一直站在旁邊的竇正興這時候走了過來,“潯哥,你怎麼就讓她走了呢?”
“你的意思,是我應該把她打一頓再讓她走?”佟潯沒好氣地問道。
竇正興縮了縮脖子,搖頭,“沒有,我沒這想法。”
“那你還說什麼?”佟潯吼了一聲,跟着大步往前走去。
“哎,潯哥,你去哪?”竇正興一邊問着一邊追上前。
佟潯沒有搭理竇正興,他從褲兜里拿出香煙和火柴,點了根煙叼在嘴裏,一邊往前走着,一邊說道:“豆子,要不我們下周去會會江起雲?”
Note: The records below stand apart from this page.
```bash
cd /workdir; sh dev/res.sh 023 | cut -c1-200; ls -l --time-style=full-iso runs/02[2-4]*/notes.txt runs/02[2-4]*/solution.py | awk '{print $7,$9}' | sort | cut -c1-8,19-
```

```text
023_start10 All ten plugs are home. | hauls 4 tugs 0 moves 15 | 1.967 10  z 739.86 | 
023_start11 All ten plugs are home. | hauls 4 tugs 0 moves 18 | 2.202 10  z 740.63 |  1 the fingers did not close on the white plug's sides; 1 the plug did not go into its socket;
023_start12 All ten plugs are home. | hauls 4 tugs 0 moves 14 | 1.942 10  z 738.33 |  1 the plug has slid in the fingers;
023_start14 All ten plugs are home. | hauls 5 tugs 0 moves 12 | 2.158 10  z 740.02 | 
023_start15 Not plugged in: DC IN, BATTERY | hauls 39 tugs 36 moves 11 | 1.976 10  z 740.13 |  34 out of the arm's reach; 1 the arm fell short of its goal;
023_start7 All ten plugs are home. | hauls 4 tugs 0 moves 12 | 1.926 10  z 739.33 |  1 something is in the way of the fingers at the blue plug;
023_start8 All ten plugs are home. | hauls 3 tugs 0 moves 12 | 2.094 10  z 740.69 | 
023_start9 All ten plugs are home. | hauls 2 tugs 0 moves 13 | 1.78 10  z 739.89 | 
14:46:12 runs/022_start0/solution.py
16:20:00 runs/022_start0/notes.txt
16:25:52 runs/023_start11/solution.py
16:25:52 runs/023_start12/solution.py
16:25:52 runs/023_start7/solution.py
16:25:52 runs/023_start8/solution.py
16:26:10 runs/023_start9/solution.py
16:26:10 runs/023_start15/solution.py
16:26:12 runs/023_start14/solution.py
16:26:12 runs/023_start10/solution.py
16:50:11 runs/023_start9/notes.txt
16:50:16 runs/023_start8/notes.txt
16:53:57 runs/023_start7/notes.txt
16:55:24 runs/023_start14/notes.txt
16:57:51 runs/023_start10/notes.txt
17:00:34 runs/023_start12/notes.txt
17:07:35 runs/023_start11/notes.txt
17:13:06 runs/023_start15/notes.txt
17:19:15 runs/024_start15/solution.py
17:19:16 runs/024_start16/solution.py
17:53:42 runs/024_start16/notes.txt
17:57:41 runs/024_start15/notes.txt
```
“潯哥,你可別想不開,不是說了君子報仇十年不晚嗎?”竇正興瘦長的臉擠得像根苦瓜,“你打不過江起雲,我也打不過他身邊那個胖子,去了不是白白找打嗎?何必!”
“是挨打重要,還是人家說我是縮頭烏龜重要?”佟潯憤憤問道。
竇正興縮了縮脖子,“說兩句又不痛,打在身上那可是實打實的痛!還有你舅他說了不讓我們招惹江起雲那小子,你別忘了。”
佟潯用力踢了腳地上的一顆石子。
只能說人倒霉喝口涼水都塞牙,佟潯這一腳下去,石子沒踢飛,腳上穿了小半年的疙瘩底的球鞋開口了,大腳趾被石子磕得鮮血直流。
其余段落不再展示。